GYSO Drawing Part 27 - Beans
Published: 2020-03-01
Introduction
Tim
Beans beans the magical fruit the more you eat the more you die.
The abyss calls forth a messenger. What does the note say? You burn your hands on the ashes as you read:
Dear You,
This post is about beans.
Your’s truly,
-Tim
Thor:
mon, feb 24 2020 at 05:45
my phone alarm goes off
Fuck no, I ain’t doing this shit. What’s the latest I can get away with getting up if I have to leave at 07:00? Like, half an hour earlier? Let’s do that instead, I’ll see you in 45 minutes.
What went right?
Tim
Its time for a story.
If my life was a movie it would be called “The Continuous Mundane Misadventures of Tim”. Don’t steal that idea, by the way, I’ll sue you for all your beans. Beans.
So here I sit on a beanbag chair typing about beans into my laptop. If only my laptop was also filled with beans… I guess that would be too powerful, and the Kenya Police Force would find me again.
Beanbag chairs. I like beanbag chairs, but I hadn’t had one of my own for quite some time (something about crippling depression or something). Imagine you filled your diaper with bees; that’s what my ass felt like for the too-long time frame I lived without a beanbag chair. Its like withdrawal symptoms for your glutes.

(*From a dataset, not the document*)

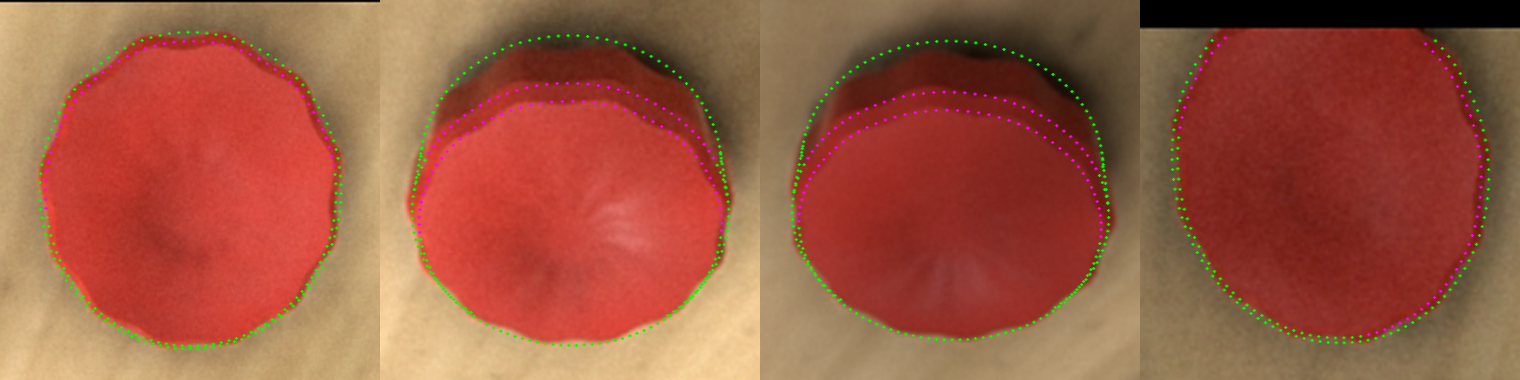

So I got a beanbag chair for Christmas. Believe it or not I actually had the presence of mind to answer something besides, “Revenge,” when asked, “What do you want for Christmas?” So I received a beanbag chair. I also got a titanium knife, which was weird, but that’s irrelevant. I told my doctor I would stop sharing irrelevant details.
Lo and _bean_hold the beanbag chair had a distinct lack of beanbag chair bean filling in it. Anytime I sat on it the beans would spread out and I would just end up sitting on the floor like the god damn beanless scum I am, always one step behind the true pros in my field that has beans but I’m always too scared to peruse my bean-based dreams because that would mean standing up to my bean-based expectations of myself.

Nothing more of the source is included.